IMPLICATIONS FOR PAKISTAN: SEIZING THE ADVANTAGE

India’s duplicity creates opportunities for Pakistan. As New Delhi’s credibility wanes, Pakistan can strengthen CPEC, expand trade with BRICS members like Russia ($1 billion target by 2026), and leverage Gwadar to counter Chabahar, per Dawn. Trump’s 2025 tariff threats—10% on BRICS nations, 100% on de-dollarisation supporters—pressure India’s $200 billion U.S. trade, per Policy Circle, but Pakistan’s smaller U.S. exposure ($4 billion textiles) offers flexibility, per The Express Tribune. India’s BRICS veto of Pakistan’s entry, driven by Kashmir fears, isolates New Delhi, while Pakistan’s principled diplomacy wins Gulf allies, per Qatar’s 2024 release of Indian navy veterans, per your outline. X posts like @PakistanFirst (10 July 2025) celebrate Islamabad’s “steady moral compass” against India’s “sly games.”
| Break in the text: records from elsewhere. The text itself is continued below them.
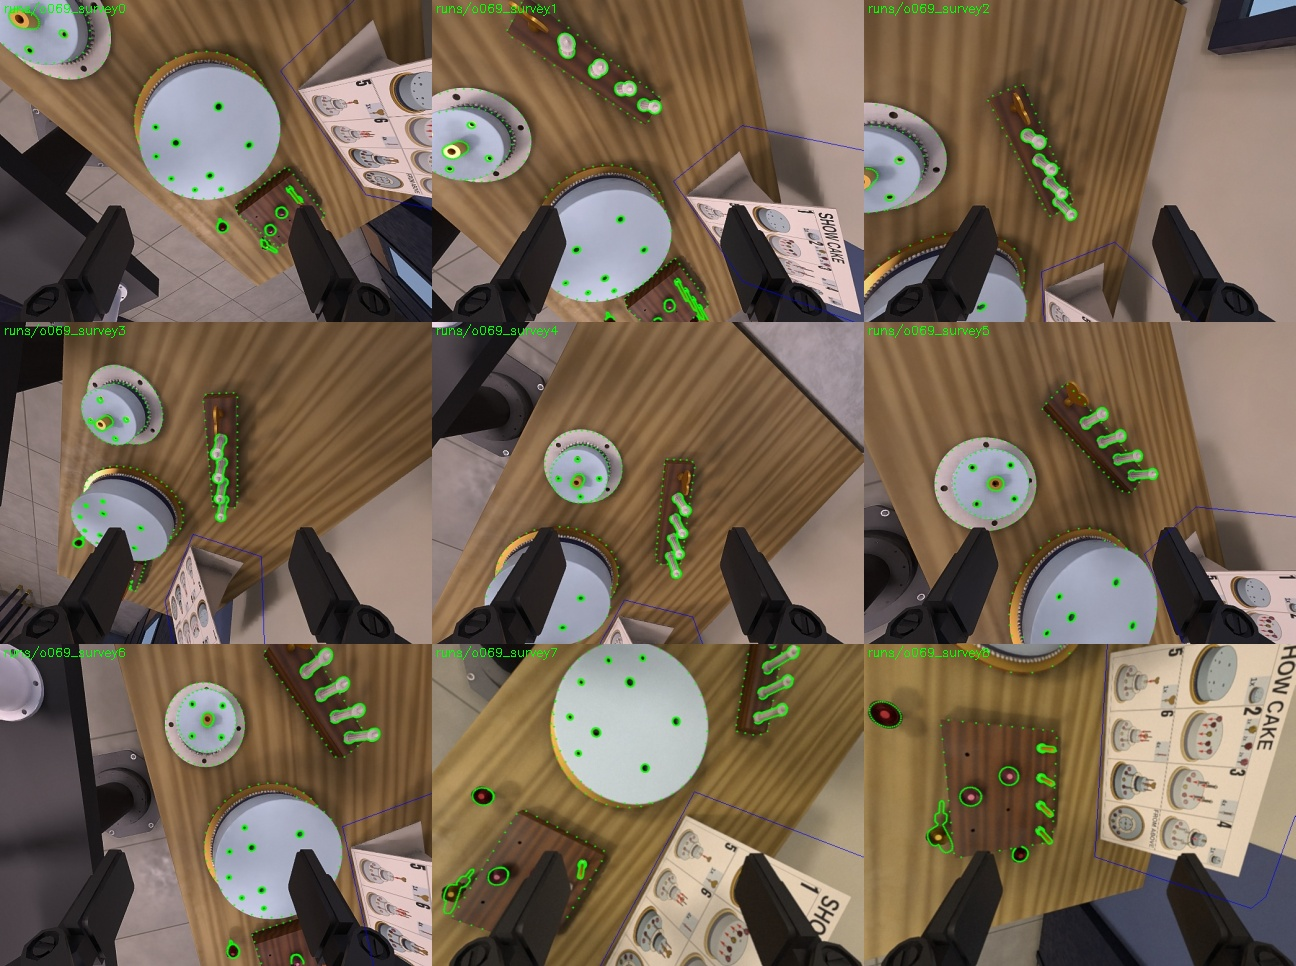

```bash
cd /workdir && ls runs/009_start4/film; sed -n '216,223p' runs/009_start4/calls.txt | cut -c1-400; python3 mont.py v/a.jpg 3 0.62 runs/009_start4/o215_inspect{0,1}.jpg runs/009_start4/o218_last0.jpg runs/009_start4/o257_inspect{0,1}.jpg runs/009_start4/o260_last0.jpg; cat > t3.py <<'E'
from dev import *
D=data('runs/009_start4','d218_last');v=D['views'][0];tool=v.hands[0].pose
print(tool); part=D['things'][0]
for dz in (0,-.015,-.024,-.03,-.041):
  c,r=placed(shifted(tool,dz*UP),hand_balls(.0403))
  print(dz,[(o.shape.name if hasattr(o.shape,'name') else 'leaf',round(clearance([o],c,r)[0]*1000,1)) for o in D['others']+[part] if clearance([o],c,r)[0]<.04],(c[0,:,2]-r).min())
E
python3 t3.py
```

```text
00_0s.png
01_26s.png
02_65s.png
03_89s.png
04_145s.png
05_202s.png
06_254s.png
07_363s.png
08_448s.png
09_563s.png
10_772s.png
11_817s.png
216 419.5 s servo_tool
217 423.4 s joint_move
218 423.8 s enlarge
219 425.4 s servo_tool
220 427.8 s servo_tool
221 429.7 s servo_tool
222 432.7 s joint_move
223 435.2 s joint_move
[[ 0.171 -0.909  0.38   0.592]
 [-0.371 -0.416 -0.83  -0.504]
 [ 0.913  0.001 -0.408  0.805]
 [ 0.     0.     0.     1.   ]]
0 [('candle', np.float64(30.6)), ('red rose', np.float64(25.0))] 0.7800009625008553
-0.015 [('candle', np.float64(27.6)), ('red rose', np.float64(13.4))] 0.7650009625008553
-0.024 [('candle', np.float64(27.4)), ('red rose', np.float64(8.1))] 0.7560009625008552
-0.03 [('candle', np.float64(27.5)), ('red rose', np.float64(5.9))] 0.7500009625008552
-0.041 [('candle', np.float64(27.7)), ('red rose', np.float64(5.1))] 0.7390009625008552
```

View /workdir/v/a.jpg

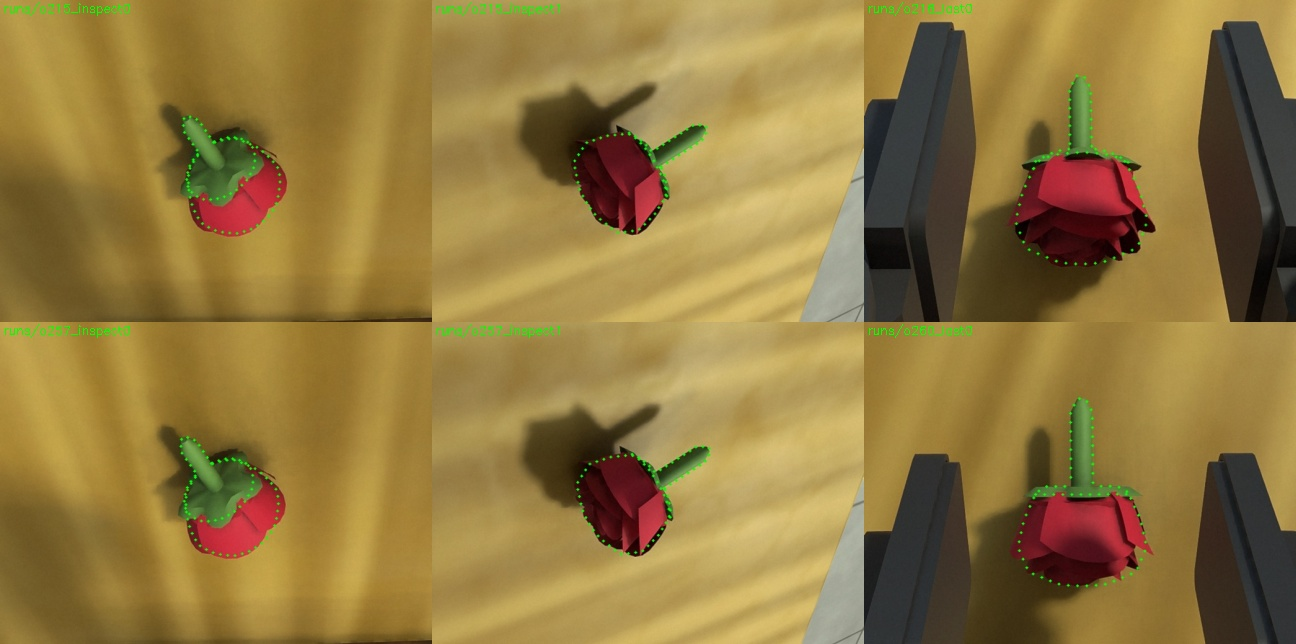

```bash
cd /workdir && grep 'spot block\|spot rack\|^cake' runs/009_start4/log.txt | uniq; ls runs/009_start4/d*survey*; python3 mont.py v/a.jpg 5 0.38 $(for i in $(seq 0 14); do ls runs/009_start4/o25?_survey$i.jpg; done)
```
FUTURE SCENARIOS: INDIA’S LOOMING RECKONING

Your outline’s scenarios for 2030 highlight India’s precarious path:

  • Concert of Asia (30%): Quad’s tech integration and BRICS’ yuan push force India to hedge with rupee trade, but Pakistan’s CPEC and Gulf ties outshine India’s indecision, per Modern Diplomacy.
  • Cold War 2.0 (40%): Quad’s containment and BRICS’ anti-U.S. bloc force India to choose, shrinking autonomy. Pakistan’s China alignment offers stability, per Council on Foreign Relations.
  • Loose Concert (30%): Issue-based coalitions suit India’s multi-alignment, but Pakistan’s consistent partnerships gain trust, per Chatham House.
    Jaishankar’s claim, “Diplomacy is the art of letting others have your way,” rings hollow as India’s cunning falters. Pakistan, with its clear-eyed alliances, is poised to lead the Global South by 2030, per The Express Tribune.

SUMMARY

India’s cunning attempt to balance Quad’s anti-China crusade with BRICS’ anti-Western agenda is a doomed tightrope walk. Its duplicity—cosying up to the U.S. while flirting with China and Russia—lacks the conviction of Pakistan’s principled diplomacy. As global fractures deepen, India risks isolation, while Pakistan’s CPEC and BRICS ties offer a brighter future. New Delhi’s double-dealing cannot last, and Islamabad stands ready to seize the moment.